Ensaios publicados por Juliano Gomes em 2020 e 2021 reúnem algumas pistas em torno do que o crítico de cinema nomeia como ‘zózimocentrismo obsessivo’, referindo-se a repetição que retoma a um centro originário para compreender, investigar e ler a história do cinema negro no Brasil. Gomes (2020) alerta que o movimento não teria sido “criado pelo próprio Bulbul, mas é um fenômeno que ocorre com seu legado e, de certa forma, ‘contra’ seus filmes, contra o que eles mostram, contra sua face rizomática” (s/n). E questiona: “Dá para imaginar sem Pai, sem Ídolo, sem Master, sem Senhor, sem domínios ou dominação?” (idem)
Se formular os inícios pode ser constitutivo dos processos de elaboração de narrativas históricas e historiográficas, nos aventuramos a dizer, neste trabalho, que não se trata apenas de colocar em crise a ideia de início histórico como propulsor para a escrita do passado — e produzir significações acerca dele, ao olhar em retrospecto diante dos acontecimentos —, mas de elaborar uma crítica à escrita da história a partir da noção de origem, daquilo que é irrefutável e inalterável, presente nos discursos que legitimam Zózimo Bulbul — e o curta-metragem ‘Alma No Olho’ — como gesto inaugural ou de fundação do cinema negro brasileiro.
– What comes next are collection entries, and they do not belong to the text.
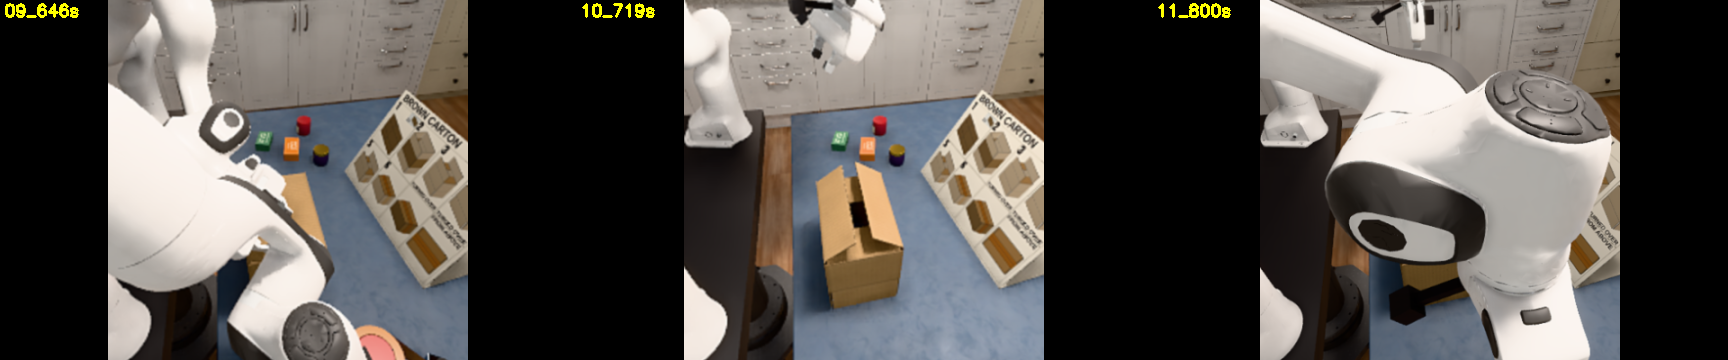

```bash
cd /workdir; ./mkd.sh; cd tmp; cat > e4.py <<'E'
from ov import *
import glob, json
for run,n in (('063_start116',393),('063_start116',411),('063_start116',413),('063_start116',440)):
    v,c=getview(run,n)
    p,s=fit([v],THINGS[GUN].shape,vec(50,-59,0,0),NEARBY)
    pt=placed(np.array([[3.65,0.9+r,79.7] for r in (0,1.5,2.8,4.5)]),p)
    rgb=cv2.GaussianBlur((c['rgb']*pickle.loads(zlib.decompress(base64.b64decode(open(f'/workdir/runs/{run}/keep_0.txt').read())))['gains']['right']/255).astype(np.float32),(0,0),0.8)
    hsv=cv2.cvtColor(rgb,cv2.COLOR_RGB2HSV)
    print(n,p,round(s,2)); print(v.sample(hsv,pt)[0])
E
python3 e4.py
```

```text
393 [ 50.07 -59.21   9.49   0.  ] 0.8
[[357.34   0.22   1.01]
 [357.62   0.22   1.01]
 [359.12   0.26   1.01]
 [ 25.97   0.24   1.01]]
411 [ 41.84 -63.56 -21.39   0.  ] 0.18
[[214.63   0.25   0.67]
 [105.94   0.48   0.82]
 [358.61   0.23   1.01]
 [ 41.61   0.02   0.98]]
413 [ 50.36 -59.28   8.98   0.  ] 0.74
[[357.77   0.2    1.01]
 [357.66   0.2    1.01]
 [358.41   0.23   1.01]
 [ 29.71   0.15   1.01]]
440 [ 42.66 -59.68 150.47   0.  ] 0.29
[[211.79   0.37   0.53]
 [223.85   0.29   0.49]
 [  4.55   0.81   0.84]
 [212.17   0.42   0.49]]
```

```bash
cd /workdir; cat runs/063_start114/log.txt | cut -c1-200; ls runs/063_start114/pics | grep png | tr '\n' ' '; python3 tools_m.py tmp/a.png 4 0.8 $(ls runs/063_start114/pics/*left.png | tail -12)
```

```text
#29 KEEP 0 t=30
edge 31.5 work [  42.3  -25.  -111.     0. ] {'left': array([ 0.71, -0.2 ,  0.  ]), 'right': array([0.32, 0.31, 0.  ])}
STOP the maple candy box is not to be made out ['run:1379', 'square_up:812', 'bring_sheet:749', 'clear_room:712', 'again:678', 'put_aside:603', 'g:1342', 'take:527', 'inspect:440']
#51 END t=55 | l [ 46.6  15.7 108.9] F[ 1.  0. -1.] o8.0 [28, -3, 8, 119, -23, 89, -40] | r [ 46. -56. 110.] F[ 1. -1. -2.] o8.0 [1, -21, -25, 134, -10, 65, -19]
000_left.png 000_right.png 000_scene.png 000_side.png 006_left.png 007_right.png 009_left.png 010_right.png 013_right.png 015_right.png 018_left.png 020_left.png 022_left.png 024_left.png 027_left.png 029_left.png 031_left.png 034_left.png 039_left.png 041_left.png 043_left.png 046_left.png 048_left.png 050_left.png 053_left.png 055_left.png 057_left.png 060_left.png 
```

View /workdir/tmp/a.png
O que está em jogo em nossa investigação é questionar quais — e como são — os critérios metodológicos, políticos, ideológicos e epistemológicos que passaram a ser incorporados — ou ignorados — com o objetivo de institucionalizar o pioneirismo de Zózimo Bulbul. Uma abordagem edificada a partir de um viés essencialista, que reencena uma lógica linear e progressiva do tempo e ignora a contingência, a imprevisibilidade e as contradições que estão presentes nos processos históricos do cinema (negro) brasileiro.
Bibliografia
- AUGUSTO, Heitor. Passado, presente e futuro: cinema, cinema negro e curta-metragem. In: Festival Internacional de Curtas de Belo Horizonte (20.: 2018). SIQUEIRA, Ana, et al. (org.). Belo Horizonte: Fundação Clóvis Salgado, 2018.
BERNARDET, Jean-Claude. Historiografia Clássica do Cinema Brasileiro: metodologia e pedagogia. 2ª edição. São Paulo: Annablume, 2008.
CARVALHO, Noel dos Santos. O produtor e o cineasta Zózimo Bulbul – O inventor do cinema negro brasileiro. Revista Crioula, [S. l.], n. 12, 2012. DOI: 10.11606/issn.1981-7169.crioula.2012.57858.
GOMES, Juliano. Pós-escrito ou Por um cinema negro que não caiba. Revista Cinética, 2021.
MELO, Luís Alberto Rocha. A chanchada segundo Glauber. Contracampo, v. 74, 2005.
OLIVEIRA, Janaína; COHEN, Mark. With the Alma no Olho: Notes on Contemporary Black Cinema. Film Quaterly, v. 74 (2), 2020.
ROCHA, Lorenna; ARAÚJO, Gabriel. Historiografias para o cinema negro brasileiro, ou O passado não deveria ser um inimigo. Cinemateca Negra, 2024.